Origins of the discovery
Rutherford first jotted down his observations regarding such a cascade, while studying heavy radioactive materials, such as radium. He noted that all radiation comes from a disintegrating element or isotope. In the course of that element’s/isotope’s disintegration it becomes transformed into a series of breakdown products. Each breakdown product results from movement of one or more of the electrons that have been spinning around the nucleus of the disintegrating element/isotope.
Whenever such an electron moves to a spin level that is closer to the nucleus, then a quantum of energy is released. That energy represents the power source for the almost magical glow, the glow that comes from a substance that possesses a radiating capacity.
H-3 tritium signs
In the case of an H-3 exit sign, only a tiny quantum of energy has been released, each time an atom in the encased isotope disintegrates. Therefore, the color of the resulting glow remains hidden from the human eye, at least while it competes with the beams from a functioning lighting fixture. However, when those lights go out, then a human eye can detect the glow coming from the disintegrating tritium.
Safely Handling Tritium Exit Signs
Unlike the colorful glows associated with heavier radioactive materials, the one produced by tritium does not pose a great threat to the health of any humans who get hit by the released energy. Still, all tritium-containing exit signs must have a radioactive label. In the U.S. any plant that manufactures such signage must ensure proper placement of that label.
By the same token, that manufacturing facility must provide the buyer of any signage with its license number, a number given to it by the U.S. government. That provision is not an attempt to maintain the color of each sign’s glow. Instead, it demonstrates an effort by the government to keep track of the intact nature of each doorway-topping product. Each of them is supposed to feature dual protection: one high impact tube inside of another one. That dual system holds the radioactive H-3.
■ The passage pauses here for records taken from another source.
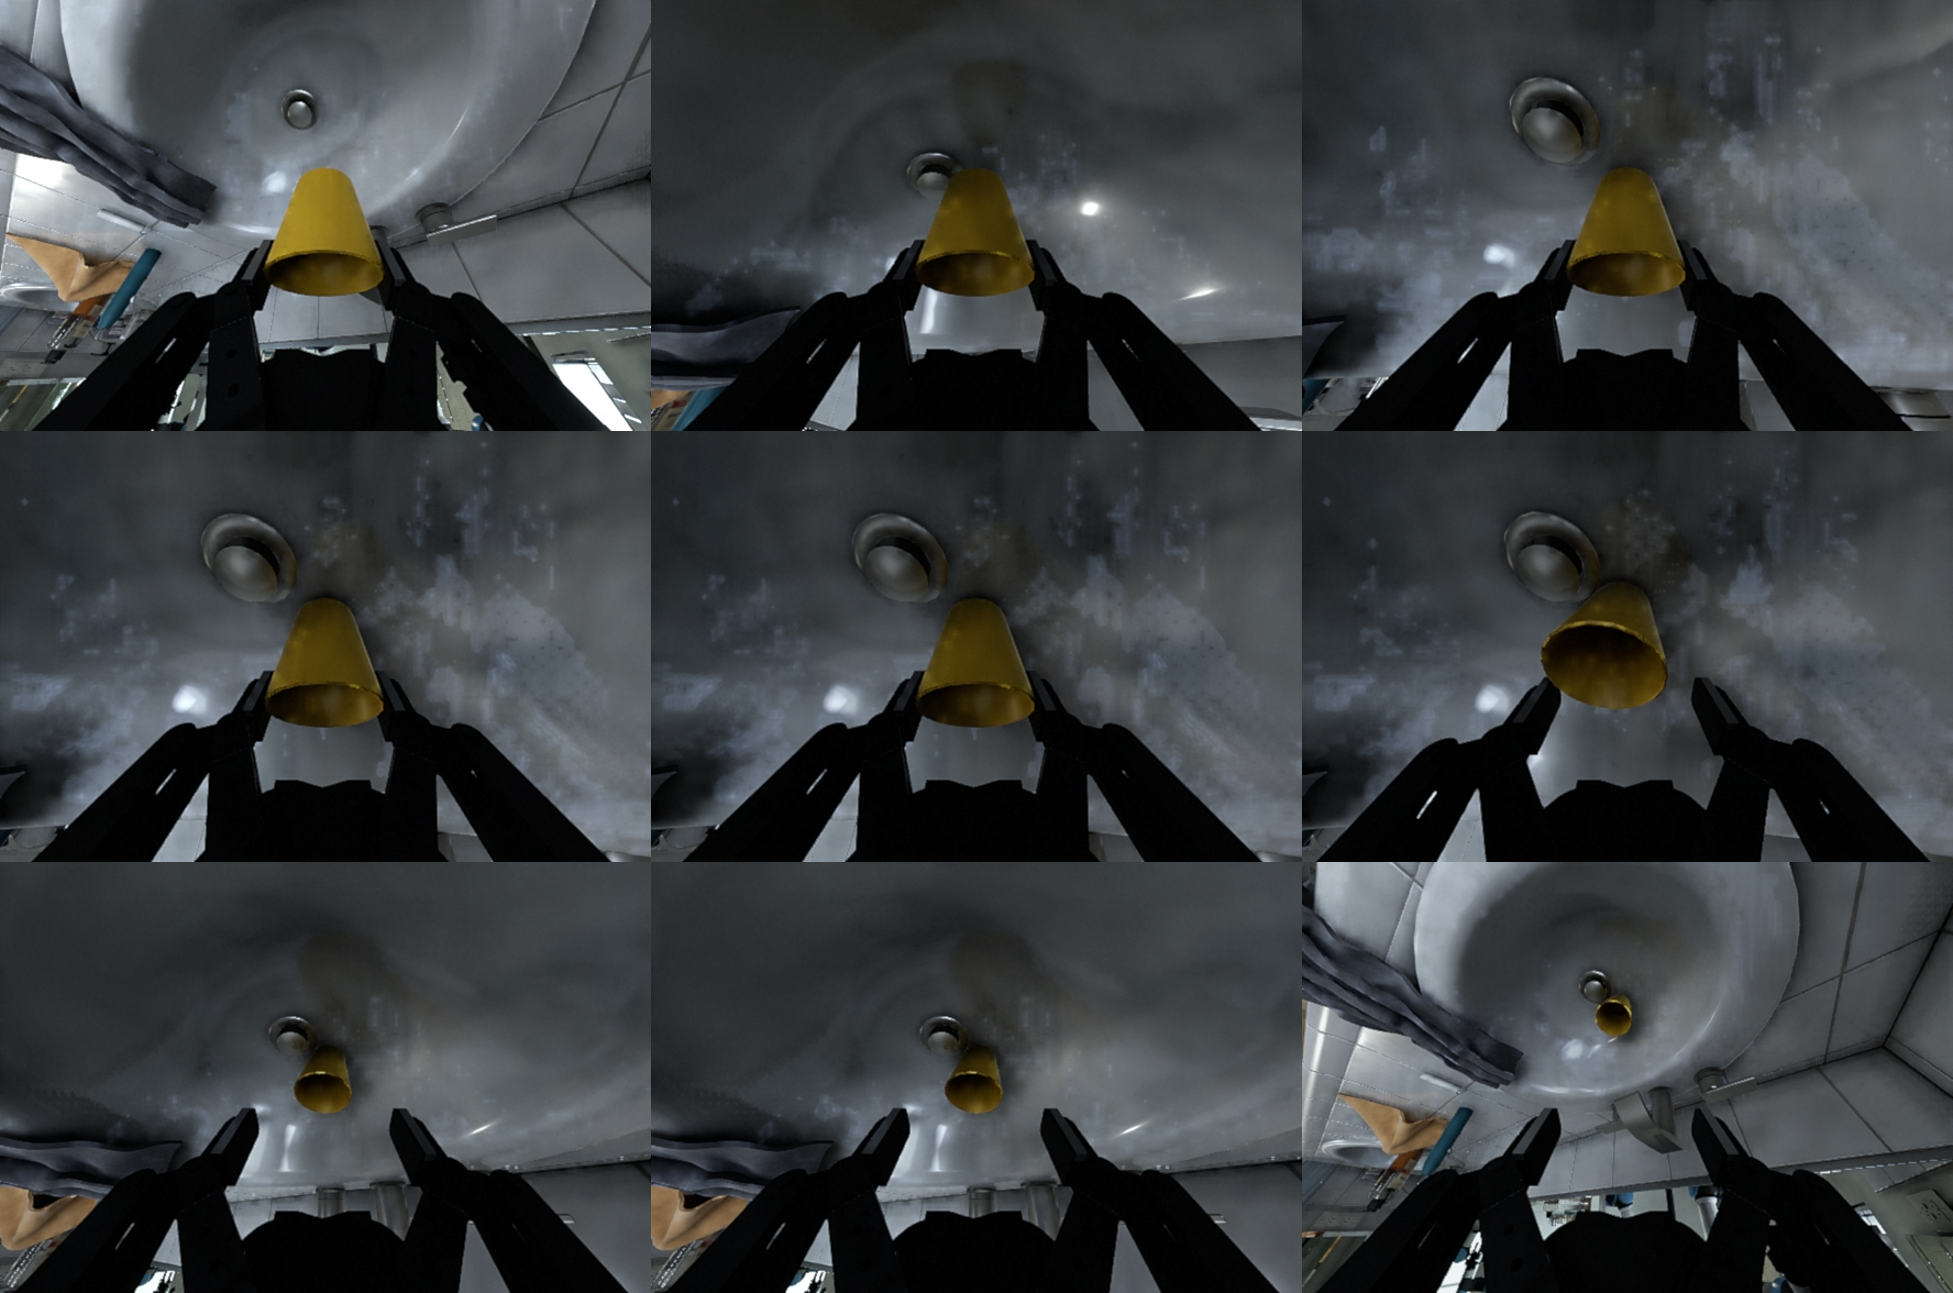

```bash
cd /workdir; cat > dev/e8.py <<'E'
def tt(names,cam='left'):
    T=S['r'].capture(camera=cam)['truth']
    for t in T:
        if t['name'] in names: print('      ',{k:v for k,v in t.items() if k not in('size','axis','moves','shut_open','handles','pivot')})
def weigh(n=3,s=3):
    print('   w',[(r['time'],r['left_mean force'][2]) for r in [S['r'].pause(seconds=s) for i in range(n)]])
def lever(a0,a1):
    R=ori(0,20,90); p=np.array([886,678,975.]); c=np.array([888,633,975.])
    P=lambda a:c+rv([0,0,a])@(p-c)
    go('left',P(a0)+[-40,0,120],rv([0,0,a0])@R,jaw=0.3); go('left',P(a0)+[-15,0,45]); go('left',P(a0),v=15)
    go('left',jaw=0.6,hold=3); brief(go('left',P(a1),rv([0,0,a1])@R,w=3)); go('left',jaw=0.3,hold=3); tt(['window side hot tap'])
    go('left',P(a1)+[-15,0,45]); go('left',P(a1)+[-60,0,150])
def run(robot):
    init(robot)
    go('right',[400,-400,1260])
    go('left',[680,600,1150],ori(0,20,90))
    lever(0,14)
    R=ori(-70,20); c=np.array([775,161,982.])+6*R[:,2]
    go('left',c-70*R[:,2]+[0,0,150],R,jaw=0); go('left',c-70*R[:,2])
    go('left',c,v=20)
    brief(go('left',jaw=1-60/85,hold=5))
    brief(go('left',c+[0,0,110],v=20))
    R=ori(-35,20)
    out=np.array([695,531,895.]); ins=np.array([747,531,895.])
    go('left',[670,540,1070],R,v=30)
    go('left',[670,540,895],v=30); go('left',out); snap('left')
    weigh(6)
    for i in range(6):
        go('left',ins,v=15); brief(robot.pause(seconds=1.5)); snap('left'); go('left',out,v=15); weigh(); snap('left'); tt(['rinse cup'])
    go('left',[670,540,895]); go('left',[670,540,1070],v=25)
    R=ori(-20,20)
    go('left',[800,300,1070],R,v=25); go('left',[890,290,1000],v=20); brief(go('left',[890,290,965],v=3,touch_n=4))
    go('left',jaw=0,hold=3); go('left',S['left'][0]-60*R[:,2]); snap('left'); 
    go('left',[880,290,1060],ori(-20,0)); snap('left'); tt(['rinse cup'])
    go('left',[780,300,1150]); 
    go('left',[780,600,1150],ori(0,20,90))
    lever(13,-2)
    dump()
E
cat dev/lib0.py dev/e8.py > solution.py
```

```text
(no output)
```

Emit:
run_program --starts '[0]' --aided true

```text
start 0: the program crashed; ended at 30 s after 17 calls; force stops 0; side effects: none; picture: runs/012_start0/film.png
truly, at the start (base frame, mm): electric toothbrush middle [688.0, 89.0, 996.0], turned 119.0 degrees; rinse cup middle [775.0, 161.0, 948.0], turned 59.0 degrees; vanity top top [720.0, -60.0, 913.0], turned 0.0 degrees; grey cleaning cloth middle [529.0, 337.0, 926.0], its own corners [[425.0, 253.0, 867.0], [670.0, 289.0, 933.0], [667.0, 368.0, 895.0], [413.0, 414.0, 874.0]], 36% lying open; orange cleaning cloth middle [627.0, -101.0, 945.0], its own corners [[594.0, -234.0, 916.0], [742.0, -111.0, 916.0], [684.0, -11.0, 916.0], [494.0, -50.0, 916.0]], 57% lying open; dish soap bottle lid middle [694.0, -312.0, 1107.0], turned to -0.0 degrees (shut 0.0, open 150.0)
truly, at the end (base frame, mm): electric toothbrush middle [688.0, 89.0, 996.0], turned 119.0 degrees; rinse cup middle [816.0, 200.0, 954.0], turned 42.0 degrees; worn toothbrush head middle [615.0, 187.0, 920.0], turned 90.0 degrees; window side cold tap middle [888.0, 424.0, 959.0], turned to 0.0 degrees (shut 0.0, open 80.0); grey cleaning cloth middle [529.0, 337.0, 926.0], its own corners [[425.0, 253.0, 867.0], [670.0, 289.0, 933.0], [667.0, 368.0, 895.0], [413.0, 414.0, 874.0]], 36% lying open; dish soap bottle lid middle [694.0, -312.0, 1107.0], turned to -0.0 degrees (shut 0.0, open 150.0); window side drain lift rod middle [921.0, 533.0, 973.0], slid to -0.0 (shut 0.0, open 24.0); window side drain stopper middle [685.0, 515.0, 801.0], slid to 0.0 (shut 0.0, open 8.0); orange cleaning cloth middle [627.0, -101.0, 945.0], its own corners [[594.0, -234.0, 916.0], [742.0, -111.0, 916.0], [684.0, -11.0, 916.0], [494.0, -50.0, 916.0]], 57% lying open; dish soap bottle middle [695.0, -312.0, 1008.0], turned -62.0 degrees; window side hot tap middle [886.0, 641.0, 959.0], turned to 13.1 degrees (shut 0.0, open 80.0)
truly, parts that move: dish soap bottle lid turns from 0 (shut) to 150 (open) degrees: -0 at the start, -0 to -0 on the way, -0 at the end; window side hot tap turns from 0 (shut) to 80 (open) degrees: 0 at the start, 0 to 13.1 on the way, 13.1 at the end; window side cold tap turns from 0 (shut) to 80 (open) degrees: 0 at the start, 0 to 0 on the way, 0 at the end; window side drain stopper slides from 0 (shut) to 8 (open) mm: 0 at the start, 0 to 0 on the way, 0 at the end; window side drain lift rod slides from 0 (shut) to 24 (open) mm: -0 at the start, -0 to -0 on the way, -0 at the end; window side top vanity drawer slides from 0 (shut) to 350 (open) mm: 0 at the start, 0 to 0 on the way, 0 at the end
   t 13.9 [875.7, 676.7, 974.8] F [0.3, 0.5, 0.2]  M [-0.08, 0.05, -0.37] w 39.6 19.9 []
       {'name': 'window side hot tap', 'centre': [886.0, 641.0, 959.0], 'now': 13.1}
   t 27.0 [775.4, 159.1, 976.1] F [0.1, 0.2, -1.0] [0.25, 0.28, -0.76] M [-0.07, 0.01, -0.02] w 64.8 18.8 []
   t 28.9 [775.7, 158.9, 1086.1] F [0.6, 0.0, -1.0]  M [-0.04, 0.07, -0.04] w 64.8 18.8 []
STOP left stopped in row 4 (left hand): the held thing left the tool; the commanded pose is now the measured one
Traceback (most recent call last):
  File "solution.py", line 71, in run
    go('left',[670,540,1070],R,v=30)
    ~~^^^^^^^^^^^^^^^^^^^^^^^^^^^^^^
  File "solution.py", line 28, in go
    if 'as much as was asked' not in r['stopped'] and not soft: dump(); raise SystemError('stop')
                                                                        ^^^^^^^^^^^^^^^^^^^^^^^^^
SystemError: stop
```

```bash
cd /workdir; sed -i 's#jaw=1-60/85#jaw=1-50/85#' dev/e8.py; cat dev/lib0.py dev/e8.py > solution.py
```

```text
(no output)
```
Licensed disposal of Tritium signs
Obviously, having mandated utilization of that dual system, the government has a strong interest in keeping track of its integrity. Therefore, each person who buys and uses a tritium exit sign is expected to look for evidence that its tubes are cracked or broken. Upon discovery of any crack or break, he or she is supposed to notify the designated agency, the United States Regulatory Commission. Such notification is meant to guard against continued leakage of a radioactive substance. The value of tritium’s colorful glow diminishes greatly, if that isotope leaks onto material outside of its strong glass tubing.